Depuis quelques mois, en Uruguay comme dans le Sud du Brésil, des déclarations de fonctionnaires de l’entreprise suédo-finnoise Stora Enso et d’autorités gouvernementales des deux pays circulent avec insistance, vantant les bénéfices que l’installation des usines de pâte de l’entreprise en question apportera aux habitants de la région.
Nils Grafström, président de Stora Enso pour l’Amérique latine, et d’autres cadres supérieurs de la firme parcourent diverses localités des deux pays dans le seul but d’annoncer la richesse, le développement et la préservation de l’environnement. Quelque chose de semblable arrive aussi en ce moment dans d’autres pays latino-américains, africains et asiatiques, en Chine par exemple, où les Suédois et les Finnois n’arrêtent pas de vanter les bontés sociales, économiques et écologiques de leurs projets, qui consistent à établir des milliers d’hectares de plantations et de nouvelles usines de pâte.

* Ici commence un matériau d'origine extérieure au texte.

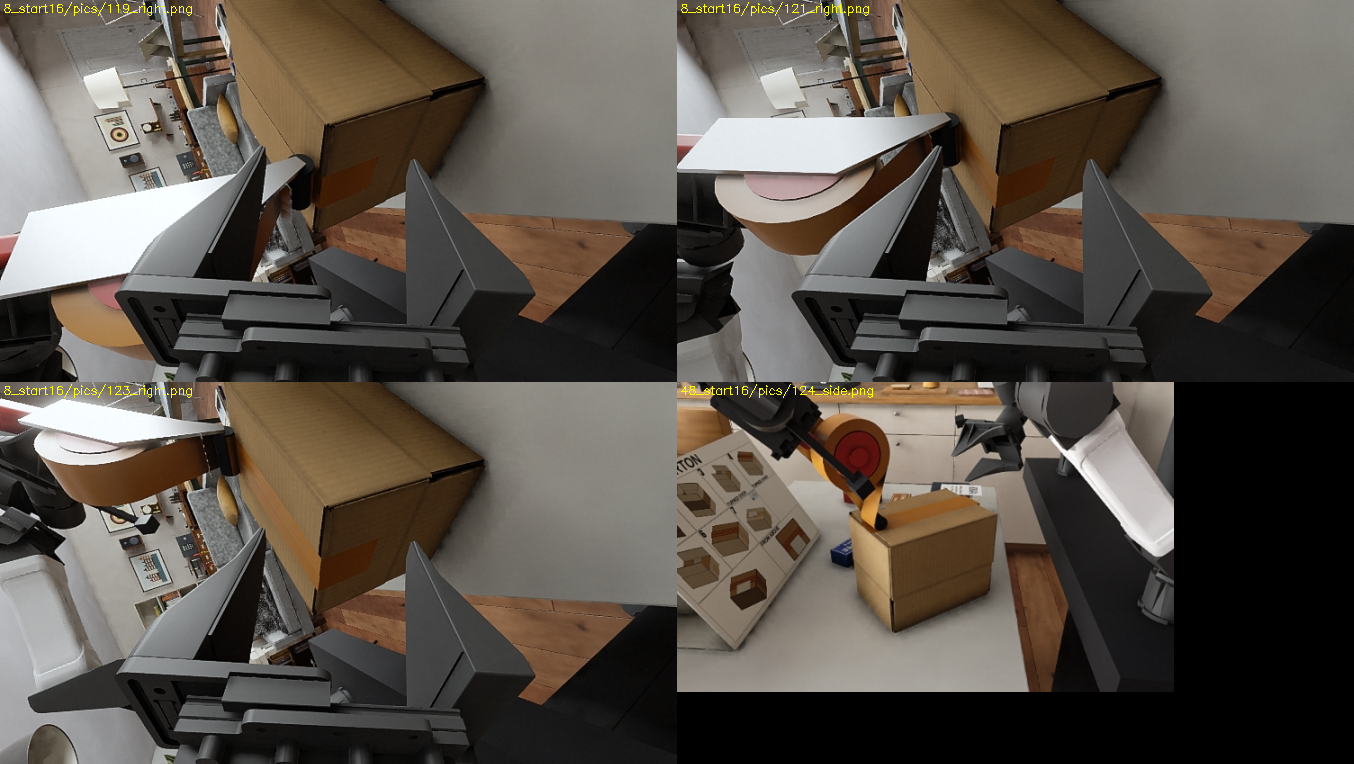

Or, les faits montrent qu’une fois les entreprises installées dans les pays du Sud, la réalité est très différente de leurs promesses.
L’expérience de l’usine de pâte Veracel (propriété conjointe de Stora Enso et Aracruz, gérée par la première) dans l’état brésilien de Bahia est un exemple clair de non-durabilité. C’est ce que nous trouvons dans une lettre que nous avons reçue, signée par un groupe important d’« hommes, femmes et enfants, travailleurs ruraux et urbains, indigènes, écologistes, scientifiques, professeurs et étudiants » de cette région brésilienne, qui dénoncent « la situation de dégradation et de misère dans laquelle se trouve la région de l’Extrême Sud de Bahia, situation suscitée par l’entreprise de pâte Veracel, une joint-venture de Stora Enso ».
Cette situation est le résultat des dommages sociaux et écologiques provoqués autant par les grandes monocultures d’arbres que l’entreprise ne cesse d’établir depuis des années dans la région pour disposer de la matière première nécessaire, que par l’usine elle-même, qui a commencé à fonctionner en 2005 avec une production annuelle de 900 000 tonnes de pâte pour l’exportation.
La lettre dit que « depuis des années, Veracel est à l’origine de la dégradation de l’environnement, de la concentration de terres, de l’expulsion de milliers de travailleurs ruraux vers les périphéries des villes, avec les grands bouleversements écologiques et sociaux que cela comporte ».
En ce qui concerne la génération d’emplois, la lettre affirme : « non satisfaite de l’étendue de terres qu’elle a acquises dans l’extrême Sud de Bahia pour la plantation d’eucalyptus, Veracel Celulose avance maintenant vers le Sud de l’État » ; « rien que dans la municipalité de Mascote, l’entreprise a acheté des propriétés diverses. Environ 400 travailleurs ont perdu leur travail. Une bonne partie de ces travailleurs sont allés s’installer dans la périphérie des villes voisines ».
D’après les signataires de la lettre, ce qui est en train d’arriver en Uruguay et dans bien d’autres pays arrive aussi chez eux : « Dans l’une des propriétés du groupe Santa Rita (constitué par quatre établissements d’élevage) acheté par Veracel ... les maisons, les corrals et les plantations ont déjà été rasés pour effacer toute trace des êtres humains qui, un jour, ont habité là et vécu de la terre ».
Comme dans d’autres régions aussi, les plantations ont des effets sur l’eau ; à ce propos, la lettre dit : « Dans toute la région, la plantation extensive d’eucalyptus a provoqué la disparition de divers fleuves et ruisseaux ».
Lorsque Stora Enso s’est installée en Bahia, elle a fait les mêmes promesses d’emploi, de croissance et de richesse qu’elle fait maintenant dans d’autres pays. Par exemple, on lit dans la presse uruguayenne que, d’après « les informations reçues de Stora Enso à ce jour », l’entreprise va créer, dans la période de fonctionnement, « environ 3 000 emplois directs et indirects ». Dans le cas de Bahia, non seulement cette promesse n’a pas été tenue mais l’entreprise a provoqué l’exode rural, le chômage et la misère.
Nous aimerions savoir jusqu’à quand ces entreprises pourront continuer de mentir impunément.